Charlene also studied ballet with the nationally known teachers Georges Milenoff and Thomas Armour. Awarded a scholarship to the Harkness Ballet School in New York, she began her professional career in 1969 with the Harkness Youth Dancers, directed by Mr. Stevenson. Funded by a patron, Rebekah Harkness, the troupe was transformed into the Harkness Ballet.

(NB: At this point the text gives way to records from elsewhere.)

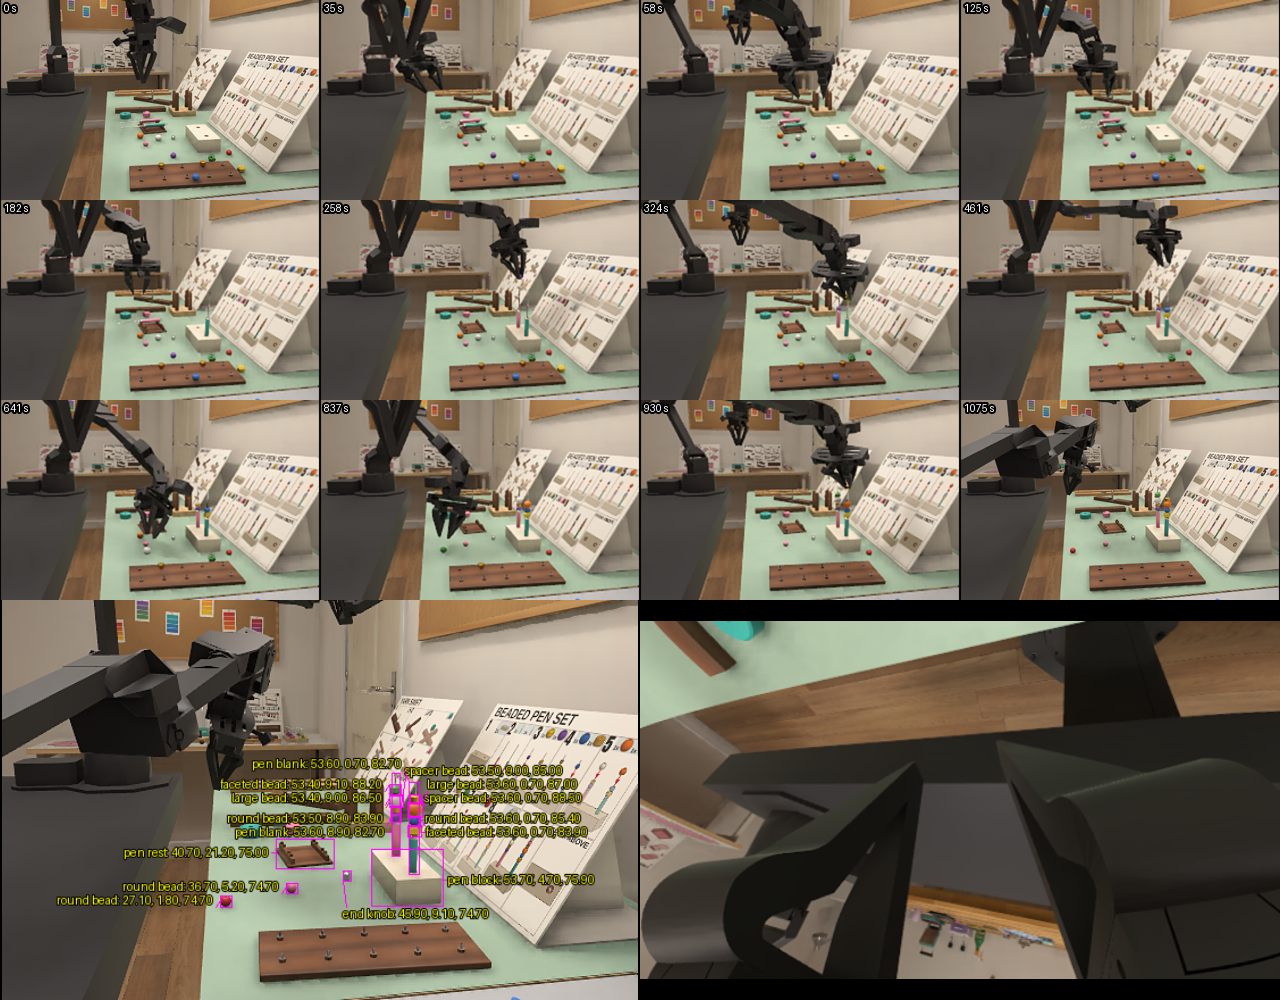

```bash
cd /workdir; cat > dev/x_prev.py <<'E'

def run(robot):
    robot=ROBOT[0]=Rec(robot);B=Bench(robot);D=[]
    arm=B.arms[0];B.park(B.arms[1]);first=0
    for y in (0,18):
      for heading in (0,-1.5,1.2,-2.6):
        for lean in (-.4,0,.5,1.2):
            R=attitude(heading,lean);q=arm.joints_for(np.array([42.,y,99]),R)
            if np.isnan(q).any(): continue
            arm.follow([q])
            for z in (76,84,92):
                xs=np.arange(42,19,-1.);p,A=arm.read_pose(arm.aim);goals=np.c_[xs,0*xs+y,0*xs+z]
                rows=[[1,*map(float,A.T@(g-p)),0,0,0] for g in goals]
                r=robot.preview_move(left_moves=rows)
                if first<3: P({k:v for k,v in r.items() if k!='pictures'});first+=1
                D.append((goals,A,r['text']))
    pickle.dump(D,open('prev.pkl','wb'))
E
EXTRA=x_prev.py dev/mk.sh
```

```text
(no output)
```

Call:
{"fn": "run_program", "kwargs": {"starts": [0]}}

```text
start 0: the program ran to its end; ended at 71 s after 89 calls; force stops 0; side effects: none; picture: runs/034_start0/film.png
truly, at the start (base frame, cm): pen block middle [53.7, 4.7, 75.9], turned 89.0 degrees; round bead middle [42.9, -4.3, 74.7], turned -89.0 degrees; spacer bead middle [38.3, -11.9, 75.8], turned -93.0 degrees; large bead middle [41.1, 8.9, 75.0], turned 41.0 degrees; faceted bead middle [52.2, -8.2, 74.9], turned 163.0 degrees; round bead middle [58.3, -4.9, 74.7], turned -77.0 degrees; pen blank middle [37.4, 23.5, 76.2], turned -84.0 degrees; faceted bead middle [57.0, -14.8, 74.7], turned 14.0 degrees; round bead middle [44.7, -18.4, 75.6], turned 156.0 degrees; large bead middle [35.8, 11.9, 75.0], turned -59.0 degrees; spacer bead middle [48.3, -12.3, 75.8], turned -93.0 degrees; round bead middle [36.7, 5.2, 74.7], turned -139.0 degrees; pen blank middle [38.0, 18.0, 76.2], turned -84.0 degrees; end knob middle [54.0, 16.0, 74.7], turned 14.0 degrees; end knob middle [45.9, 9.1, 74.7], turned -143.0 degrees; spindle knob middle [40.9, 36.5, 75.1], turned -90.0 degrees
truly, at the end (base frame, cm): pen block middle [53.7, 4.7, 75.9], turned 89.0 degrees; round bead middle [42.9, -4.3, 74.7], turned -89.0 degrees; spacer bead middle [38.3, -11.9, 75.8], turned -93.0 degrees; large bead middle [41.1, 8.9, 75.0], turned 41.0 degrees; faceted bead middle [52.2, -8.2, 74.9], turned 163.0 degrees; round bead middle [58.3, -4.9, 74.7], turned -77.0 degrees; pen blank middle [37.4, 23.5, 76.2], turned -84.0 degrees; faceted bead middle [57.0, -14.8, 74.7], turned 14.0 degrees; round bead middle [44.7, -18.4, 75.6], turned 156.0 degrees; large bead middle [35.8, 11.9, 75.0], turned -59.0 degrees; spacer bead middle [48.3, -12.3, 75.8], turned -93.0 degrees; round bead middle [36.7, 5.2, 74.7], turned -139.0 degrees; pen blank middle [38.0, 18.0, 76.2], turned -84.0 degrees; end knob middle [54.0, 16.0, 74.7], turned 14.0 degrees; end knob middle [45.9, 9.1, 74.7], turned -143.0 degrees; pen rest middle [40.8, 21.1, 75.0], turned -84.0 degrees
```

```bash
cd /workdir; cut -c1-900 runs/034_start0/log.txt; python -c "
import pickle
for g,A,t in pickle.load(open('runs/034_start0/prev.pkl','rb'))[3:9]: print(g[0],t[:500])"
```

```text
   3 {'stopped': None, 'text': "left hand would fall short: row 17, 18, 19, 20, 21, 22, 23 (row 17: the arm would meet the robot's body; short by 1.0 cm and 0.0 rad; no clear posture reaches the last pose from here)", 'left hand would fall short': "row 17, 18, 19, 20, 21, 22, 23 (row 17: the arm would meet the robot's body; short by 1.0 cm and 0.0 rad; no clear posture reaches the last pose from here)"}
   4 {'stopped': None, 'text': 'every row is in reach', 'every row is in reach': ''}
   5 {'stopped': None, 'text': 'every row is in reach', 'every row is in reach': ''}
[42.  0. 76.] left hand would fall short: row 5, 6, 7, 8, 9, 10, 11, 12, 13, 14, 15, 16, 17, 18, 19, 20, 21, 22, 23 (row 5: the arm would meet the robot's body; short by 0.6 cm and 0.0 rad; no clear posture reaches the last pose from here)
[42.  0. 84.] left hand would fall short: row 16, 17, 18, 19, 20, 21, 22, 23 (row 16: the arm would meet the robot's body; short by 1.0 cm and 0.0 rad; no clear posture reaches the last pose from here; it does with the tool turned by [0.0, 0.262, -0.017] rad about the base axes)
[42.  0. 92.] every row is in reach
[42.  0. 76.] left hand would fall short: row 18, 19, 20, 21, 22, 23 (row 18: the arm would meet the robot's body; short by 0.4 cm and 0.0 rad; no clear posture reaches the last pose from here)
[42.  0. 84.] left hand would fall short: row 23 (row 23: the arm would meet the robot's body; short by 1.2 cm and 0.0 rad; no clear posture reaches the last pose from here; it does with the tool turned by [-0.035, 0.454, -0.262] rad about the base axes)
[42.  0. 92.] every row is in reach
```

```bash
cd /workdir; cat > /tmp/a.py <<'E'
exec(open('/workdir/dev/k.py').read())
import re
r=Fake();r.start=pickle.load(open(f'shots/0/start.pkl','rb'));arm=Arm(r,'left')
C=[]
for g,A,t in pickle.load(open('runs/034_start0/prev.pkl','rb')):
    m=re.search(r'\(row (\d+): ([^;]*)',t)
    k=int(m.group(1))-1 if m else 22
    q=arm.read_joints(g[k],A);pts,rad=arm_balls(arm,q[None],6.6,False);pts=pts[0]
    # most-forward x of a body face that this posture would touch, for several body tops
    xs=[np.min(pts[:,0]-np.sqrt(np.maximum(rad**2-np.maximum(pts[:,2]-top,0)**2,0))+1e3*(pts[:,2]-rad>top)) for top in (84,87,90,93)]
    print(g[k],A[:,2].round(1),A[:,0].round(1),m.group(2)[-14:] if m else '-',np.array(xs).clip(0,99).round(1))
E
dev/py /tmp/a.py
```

In 1971 Ms. Gehm followed Mr. Stevenson to the National Ballet, which closed in 1974. Ms. Gehm spent that year with the Chicago Ballet, where Mr. Stevenson was briefly co-director with Ruth Page. After appearing with the Ballet de Caracas in 1975, she joined the Joffrey.

She married Mr. MacDougal in 1992; A business executive, he was a general director of the New York City Ballet, active in the Republican Party in Illinois and appointed to various posts by President George Bush, including as a U.S. delegate to the United Nations. They also had a home in Chicago.

In addition to her husband, Ms. Gehm’s survivors include her stepsons, Gary MacDougal Jr. and Michael MacDougal.

After retiring from the Joffrey Ballet in 1991, Ms. Gehm received a bachelor’s degree in arts administration from New York University. Interested in medieval studies, she received a master’s degree in the subject at Columbia in 1998, her essay titled “History of the Stained Glass at Canterbury Cathedral.” She also became involved in the scholarship programs of the MacDougal Family Foundation, where she served as president.

After Mr. MacDougal became founder and chairman of the Bulgarian-American Enterprise Fund in 1991, an American government program to promote free markets in Bulgaria — it is now called the America Foundation for Bulgaria — Ms. Gehm accompanied Mr. MacDougal on 25 trips to Bulgaria, focusing on visiting families in the Roma population receiving aid from the foundation. Sometimes she took part in ballet classes at the Bulgarian National Ballet to remain in form.